Le Conseil fédéral avait donné son accord à l'arrestation par le Ministère public de la Confédération (MPC) de Pierre Condamin-Gerbier pour espionnage économique. Interpellé le 5 juillet, l'ex-cadre de la banque genevoise Reyl se trouve actuellement en détention préventive en Suisse. Son arrestation fait des vagues en France, où il est un témoin-clé dans l'affaire Cahuzac.
Dans le cadre d'une poursuite pour un délit contre l'Etat tel que le service de renseignement économique, l'autorisation du gouvernement est nécessaire, a souligné le procureur général de la Confédération, Michael Lauber, cité dans le quotidien "Le Temps" paru mercredi et dont les propos ont été confirmés par le MPC.
Plainte de la banque Reyl
Son ancien employeur, la banque Reyl & Cie et sa filiale Reyl Private Office, a déposé le 17 juin une plainte pénale auprès du parquet fédéral. Ce Français installé en Suisse est accusé par la banque de vol, faux dans les titres et violation du secret professionnel et commercial.
Des faits qui ont également été vérifiés par le MPC: "La plainte n'est pas la seule base sur laquelle nous avons arrêté le prévenu", précise Michael Lauber. Mais, à l'heure actuelle, la suite des procédures à son encontre et le type de peine qu'il encourt n'ont pas encore été établis.
Sa détention provisoire a été confirmée par un tribunal des mesures de contrainte. Elle doit être réexaminée à intervalles réguliers.
Cahuzac n'était qu'un "fusible"
Auditionné en juin devant une commission parlementaire française comme témoin dans l'affaire Cahuzac, Pierre Condamin-Gerbier avait souligné posséder une liste "d'une quinzaine" de noms d'ex-ministres ou d'actuels ministres détenteurs d'un compte en Suisse. Il avait alors assuré que Jérôme Cahuzac n'était qu'un "fusible" dans cette affaire. Le 2 juillet, il avait transmis cette liste à la justice française.
L'arrestation a provoqué plusieurs réactions de parlementaires en France. Le député socialiste Yann Galut, rapporteur de projet de loi de lutte contre la fraude fiscale et la grande délinquance financière, a jugé "pour le moins surprenante" l'arrestation de Pierre Condamin-Gerbier. "Nous souhaitons que le gouvernement français interpelle le gouvernement suisse pour essayer de trouver une solution et clarifier les choses", a-t-il déclaré.

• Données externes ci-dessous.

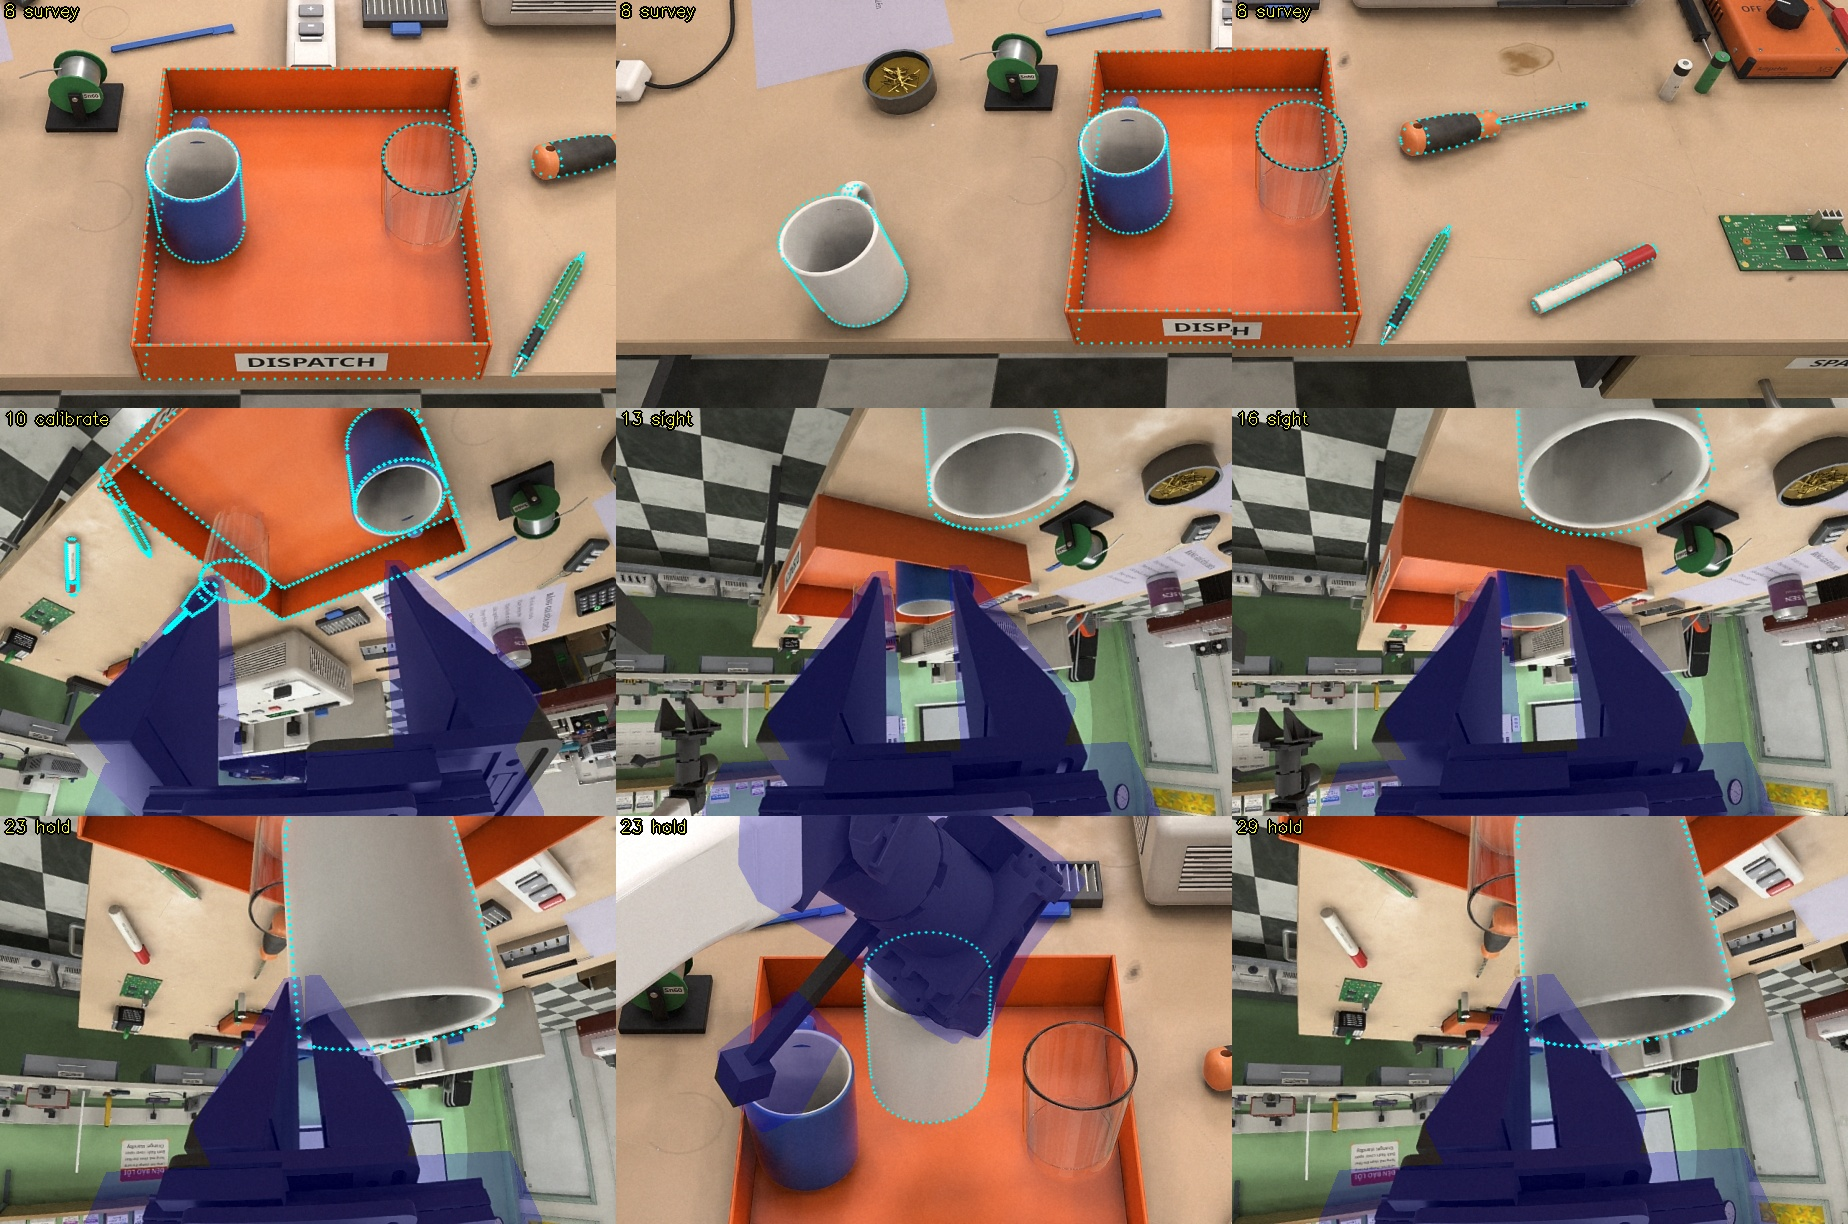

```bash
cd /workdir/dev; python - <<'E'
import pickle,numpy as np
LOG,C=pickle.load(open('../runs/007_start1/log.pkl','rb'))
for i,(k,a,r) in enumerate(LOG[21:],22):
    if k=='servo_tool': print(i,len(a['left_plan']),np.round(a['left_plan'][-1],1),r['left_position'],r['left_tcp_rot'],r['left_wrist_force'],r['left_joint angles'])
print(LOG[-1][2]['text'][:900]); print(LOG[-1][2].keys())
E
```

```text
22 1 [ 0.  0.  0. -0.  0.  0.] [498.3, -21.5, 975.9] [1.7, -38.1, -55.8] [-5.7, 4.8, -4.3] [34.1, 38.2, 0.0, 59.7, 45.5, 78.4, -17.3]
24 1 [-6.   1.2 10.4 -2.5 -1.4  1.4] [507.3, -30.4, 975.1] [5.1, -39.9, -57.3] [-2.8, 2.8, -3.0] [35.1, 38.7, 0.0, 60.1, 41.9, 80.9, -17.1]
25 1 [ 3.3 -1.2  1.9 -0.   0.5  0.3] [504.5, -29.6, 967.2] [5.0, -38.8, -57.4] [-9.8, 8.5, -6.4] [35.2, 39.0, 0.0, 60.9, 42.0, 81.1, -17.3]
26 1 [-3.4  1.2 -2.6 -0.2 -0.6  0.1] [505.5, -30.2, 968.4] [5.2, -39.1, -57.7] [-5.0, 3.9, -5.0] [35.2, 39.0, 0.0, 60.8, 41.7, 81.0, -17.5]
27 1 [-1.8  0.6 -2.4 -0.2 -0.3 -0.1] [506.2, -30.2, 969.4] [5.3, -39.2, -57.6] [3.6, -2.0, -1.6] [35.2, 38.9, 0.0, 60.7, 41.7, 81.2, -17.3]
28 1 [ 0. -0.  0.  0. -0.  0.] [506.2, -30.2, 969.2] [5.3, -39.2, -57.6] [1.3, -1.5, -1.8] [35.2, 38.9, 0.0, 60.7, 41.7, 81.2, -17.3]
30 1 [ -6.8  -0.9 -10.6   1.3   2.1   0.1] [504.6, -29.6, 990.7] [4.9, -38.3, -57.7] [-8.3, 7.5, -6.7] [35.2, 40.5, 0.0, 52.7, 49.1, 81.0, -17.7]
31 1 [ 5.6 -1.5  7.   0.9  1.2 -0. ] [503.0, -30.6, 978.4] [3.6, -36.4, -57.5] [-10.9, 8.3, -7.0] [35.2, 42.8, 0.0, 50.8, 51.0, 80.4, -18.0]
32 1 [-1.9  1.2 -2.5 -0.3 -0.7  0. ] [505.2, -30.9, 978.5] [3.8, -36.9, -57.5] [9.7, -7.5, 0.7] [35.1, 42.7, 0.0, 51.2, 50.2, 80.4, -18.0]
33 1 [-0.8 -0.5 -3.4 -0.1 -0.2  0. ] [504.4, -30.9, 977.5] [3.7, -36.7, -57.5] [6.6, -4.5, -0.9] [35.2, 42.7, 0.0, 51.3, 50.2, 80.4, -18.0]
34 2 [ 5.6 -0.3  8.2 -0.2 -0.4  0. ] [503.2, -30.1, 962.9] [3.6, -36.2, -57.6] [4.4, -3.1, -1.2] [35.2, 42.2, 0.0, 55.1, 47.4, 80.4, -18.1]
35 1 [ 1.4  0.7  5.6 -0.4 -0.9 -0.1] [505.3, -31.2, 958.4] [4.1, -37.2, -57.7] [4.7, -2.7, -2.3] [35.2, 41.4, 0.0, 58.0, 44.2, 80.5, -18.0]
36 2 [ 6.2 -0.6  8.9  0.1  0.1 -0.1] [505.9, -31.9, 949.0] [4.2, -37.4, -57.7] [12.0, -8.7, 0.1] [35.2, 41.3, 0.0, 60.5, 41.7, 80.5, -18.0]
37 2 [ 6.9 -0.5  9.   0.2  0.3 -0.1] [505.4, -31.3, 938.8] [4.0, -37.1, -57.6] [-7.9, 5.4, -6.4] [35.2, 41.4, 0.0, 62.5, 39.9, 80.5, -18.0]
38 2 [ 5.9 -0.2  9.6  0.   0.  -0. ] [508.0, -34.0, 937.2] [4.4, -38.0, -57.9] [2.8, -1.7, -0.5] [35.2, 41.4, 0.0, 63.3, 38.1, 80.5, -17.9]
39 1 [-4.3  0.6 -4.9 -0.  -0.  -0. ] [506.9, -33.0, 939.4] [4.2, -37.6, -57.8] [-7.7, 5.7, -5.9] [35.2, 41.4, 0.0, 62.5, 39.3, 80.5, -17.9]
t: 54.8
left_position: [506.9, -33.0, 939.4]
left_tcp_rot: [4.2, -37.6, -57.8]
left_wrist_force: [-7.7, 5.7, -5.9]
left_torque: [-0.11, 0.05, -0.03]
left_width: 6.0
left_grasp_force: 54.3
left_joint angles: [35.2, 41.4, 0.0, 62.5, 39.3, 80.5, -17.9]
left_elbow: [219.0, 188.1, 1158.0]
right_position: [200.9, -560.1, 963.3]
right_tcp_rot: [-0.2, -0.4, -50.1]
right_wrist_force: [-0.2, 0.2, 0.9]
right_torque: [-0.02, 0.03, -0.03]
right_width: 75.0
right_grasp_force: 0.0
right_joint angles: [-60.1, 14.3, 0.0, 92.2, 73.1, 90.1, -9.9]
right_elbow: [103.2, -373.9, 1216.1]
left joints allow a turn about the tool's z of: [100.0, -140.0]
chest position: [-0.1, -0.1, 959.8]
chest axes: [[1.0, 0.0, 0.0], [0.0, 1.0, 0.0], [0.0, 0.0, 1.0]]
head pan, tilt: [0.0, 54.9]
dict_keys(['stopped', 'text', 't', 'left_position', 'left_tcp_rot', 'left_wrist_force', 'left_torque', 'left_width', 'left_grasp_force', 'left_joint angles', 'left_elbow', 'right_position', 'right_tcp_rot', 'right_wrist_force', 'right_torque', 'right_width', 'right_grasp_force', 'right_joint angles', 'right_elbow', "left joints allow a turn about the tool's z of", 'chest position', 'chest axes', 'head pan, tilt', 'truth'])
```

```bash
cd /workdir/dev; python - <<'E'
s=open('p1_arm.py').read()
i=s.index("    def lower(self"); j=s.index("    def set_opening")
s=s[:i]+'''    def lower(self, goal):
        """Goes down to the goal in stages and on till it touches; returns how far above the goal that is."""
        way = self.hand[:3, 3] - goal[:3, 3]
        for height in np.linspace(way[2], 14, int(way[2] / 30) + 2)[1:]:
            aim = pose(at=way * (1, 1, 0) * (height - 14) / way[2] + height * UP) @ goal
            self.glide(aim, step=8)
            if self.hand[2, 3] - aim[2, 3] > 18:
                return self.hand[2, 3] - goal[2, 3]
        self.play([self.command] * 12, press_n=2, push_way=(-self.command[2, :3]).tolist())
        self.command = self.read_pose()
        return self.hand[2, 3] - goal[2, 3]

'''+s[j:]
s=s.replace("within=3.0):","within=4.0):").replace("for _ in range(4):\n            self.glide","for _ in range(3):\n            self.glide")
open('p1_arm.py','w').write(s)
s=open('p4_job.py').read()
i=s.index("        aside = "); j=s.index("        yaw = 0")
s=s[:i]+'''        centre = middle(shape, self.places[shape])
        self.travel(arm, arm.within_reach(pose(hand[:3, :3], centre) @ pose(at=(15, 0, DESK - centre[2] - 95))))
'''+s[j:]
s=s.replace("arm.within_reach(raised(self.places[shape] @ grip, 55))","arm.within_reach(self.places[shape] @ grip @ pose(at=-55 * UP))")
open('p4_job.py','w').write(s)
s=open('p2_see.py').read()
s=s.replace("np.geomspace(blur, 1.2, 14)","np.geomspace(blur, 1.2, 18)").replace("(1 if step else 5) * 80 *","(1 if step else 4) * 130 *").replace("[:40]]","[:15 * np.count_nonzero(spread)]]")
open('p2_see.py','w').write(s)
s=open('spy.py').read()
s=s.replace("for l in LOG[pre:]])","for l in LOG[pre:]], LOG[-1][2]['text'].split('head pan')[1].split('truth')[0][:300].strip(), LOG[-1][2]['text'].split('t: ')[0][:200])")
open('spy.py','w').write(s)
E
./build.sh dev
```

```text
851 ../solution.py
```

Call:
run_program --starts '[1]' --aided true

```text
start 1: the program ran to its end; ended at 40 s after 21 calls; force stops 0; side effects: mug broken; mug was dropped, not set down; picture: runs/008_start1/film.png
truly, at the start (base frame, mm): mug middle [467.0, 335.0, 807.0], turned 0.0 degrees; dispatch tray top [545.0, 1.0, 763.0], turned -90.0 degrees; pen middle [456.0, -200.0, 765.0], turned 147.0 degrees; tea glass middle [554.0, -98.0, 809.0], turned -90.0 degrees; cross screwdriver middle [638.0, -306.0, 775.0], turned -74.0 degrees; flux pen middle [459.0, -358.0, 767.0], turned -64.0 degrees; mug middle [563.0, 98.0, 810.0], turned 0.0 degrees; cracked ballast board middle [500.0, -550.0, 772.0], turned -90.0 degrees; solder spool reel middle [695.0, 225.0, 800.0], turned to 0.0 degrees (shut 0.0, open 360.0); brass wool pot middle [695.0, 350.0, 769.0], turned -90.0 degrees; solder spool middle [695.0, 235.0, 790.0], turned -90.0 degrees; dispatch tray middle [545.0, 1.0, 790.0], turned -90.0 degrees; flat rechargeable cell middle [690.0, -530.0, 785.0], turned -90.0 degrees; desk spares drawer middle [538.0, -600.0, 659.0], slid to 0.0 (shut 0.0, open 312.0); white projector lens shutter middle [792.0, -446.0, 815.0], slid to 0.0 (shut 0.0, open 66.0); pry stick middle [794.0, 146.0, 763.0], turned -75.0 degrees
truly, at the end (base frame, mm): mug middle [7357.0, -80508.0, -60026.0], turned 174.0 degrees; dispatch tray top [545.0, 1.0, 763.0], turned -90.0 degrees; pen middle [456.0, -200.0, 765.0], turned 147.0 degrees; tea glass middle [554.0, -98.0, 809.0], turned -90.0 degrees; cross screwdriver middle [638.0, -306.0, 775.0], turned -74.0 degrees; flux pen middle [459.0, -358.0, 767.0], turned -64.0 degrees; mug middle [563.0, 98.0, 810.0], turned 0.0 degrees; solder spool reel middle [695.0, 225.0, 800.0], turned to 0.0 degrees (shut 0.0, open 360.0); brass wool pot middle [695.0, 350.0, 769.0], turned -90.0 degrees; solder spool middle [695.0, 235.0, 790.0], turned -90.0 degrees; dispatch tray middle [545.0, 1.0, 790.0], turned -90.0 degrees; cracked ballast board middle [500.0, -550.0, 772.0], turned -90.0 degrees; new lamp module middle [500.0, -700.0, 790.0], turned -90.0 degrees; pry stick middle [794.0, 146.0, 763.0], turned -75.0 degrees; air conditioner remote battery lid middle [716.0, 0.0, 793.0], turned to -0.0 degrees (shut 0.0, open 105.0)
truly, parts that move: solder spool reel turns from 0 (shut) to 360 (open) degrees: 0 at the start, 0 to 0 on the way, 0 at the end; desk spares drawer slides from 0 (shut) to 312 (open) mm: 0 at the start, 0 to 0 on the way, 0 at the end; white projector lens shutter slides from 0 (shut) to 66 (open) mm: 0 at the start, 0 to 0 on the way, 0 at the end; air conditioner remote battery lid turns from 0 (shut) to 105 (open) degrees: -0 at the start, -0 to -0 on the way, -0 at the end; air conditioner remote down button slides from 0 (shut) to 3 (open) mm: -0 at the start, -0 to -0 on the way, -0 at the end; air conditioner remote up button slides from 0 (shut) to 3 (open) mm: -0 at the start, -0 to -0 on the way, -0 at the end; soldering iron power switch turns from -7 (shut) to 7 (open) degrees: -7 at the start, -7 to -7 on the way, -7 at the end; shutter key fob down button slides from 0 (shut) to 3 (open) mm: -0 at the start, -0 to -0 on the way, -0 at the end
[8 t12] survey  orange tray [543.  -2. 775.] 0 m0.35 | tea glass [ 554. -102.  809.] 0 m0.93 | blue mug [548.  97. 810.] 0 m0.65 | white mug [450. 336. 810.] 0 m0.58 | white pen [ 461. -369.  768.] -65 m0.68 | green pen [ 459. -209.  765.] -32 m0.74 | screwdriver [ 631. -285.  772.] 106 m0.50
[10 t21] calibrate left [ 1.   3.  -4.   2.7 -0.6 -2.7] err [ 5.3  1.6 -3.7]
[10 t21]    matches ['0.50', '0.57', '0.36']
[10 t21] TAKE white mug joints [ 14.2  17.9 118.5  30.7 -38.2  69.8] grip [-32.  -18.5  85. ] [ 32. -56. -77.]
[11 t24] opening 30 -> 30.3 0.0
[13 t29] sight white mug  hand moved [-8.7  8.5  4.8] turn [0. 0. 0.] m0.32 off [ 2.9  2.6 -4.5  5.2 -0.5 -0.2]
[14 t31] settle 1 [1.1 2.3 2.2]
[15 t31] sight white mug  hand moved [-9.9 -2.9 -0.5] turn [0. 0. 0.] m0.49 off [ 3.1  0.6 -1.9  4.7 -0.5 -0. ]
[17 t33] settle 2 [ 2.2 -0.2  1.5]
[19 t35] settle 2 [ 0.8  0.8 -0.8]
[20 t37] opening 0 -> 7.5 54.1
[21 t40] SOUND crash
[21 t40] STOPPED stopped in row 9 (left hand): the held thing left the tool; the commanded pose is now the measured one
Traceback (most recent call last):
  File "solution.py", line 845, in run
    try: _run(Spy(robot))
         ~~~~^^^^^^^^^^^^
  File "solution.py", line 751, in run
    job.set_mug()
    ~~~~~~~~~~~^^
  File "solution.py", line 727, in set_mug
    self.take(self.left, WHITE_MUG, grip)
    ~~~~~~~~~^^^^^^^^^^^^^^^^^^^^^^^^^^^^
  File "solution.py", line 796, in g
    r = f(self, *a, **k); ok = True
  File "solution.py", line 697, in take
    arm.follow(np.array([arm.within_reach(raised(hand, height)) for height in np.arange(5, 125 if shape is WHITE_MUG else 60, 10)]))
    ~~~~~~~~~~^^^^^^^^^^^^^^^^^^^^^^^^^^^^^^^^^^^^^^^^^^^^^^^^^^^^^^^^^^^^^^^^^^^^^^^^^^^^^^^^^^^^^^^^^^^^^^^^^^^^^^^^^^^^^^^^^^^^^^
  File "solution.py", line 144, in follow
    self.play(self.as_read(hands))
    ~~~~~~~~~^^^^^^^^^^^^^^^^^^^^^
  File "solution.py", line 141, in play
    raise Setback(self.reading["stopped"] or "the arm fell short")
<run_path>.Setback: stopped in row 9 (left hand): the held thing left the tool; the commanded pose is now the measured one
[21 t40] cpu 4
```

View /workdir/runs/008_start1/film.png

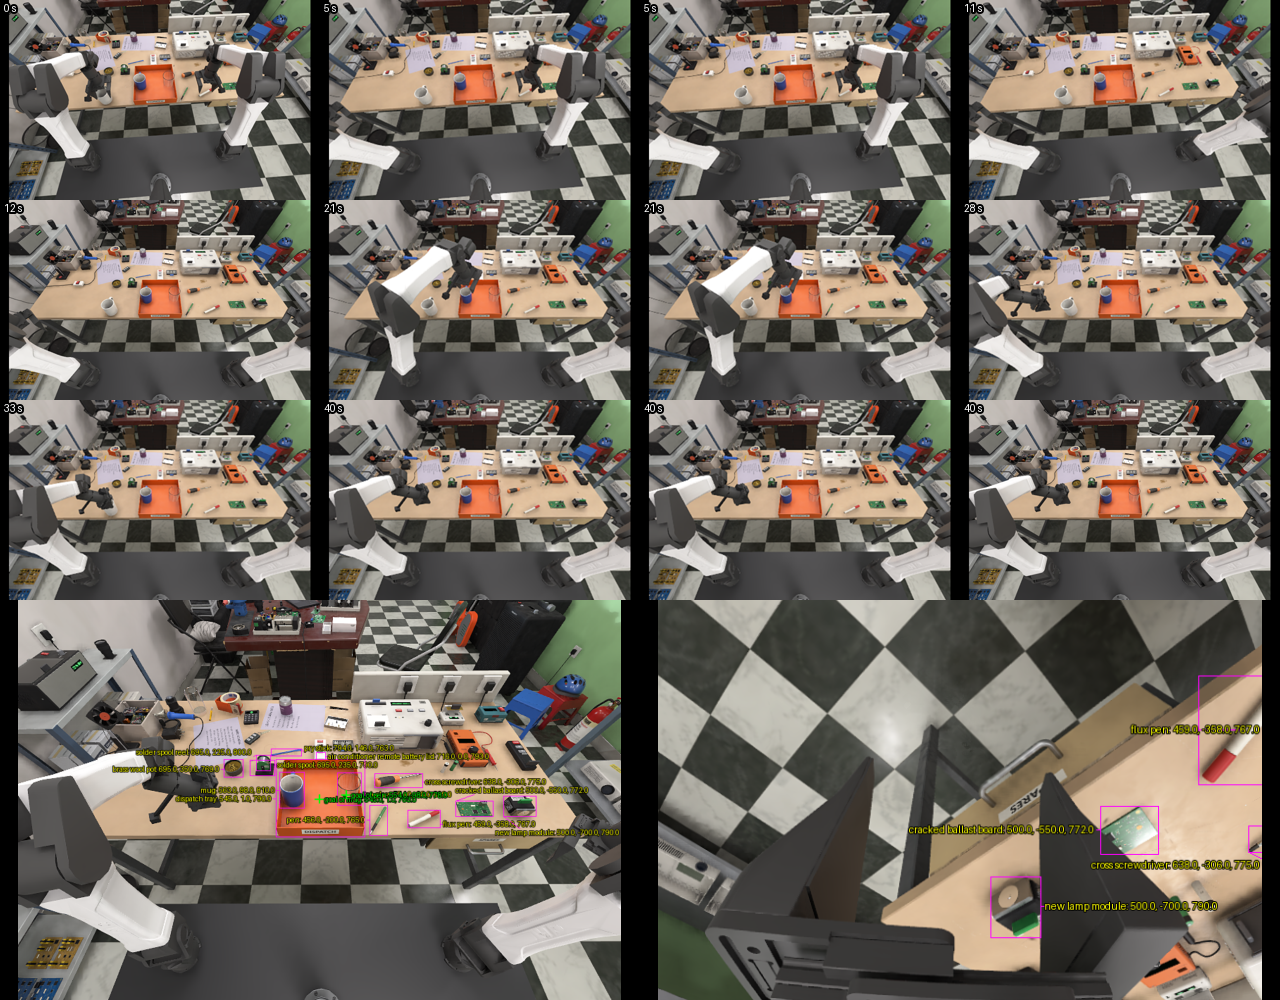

Le président de la commission d'enquête parlementaire sur l'affaire Cahuzac s'est aussi étonné de l'arrestation de l'ancien banquier. Si la Suisse estime "normal de mettre en détention provisoire un homme ou une femme parce qu'ils ont dénoncé des faits qui sont des crimes ou des délits dans tous les Etats démocratiques sauf en Suisse, ça pose un petit problème pour ceux qui croient encore à la démocratie".
Suivre la loi
"Peut-être que ce n'est pas tellement bon pour notre réputation à l'étranger, mais nous faisons ce que notre loi nous ordonne de faire", a estimé Michael Lauber, qui se défend d'avoir voulu "faire un exemple".
L'ancien ministre du Budget Jérôme Cahuzac a été contraint de démissionner du gouvernement français le 19 mars après avoir avoué avoir détenu un compte bancaire en Suisse, transféré ensuite à Singapour. Cette déclaration était intervenue après des mois de dénégation.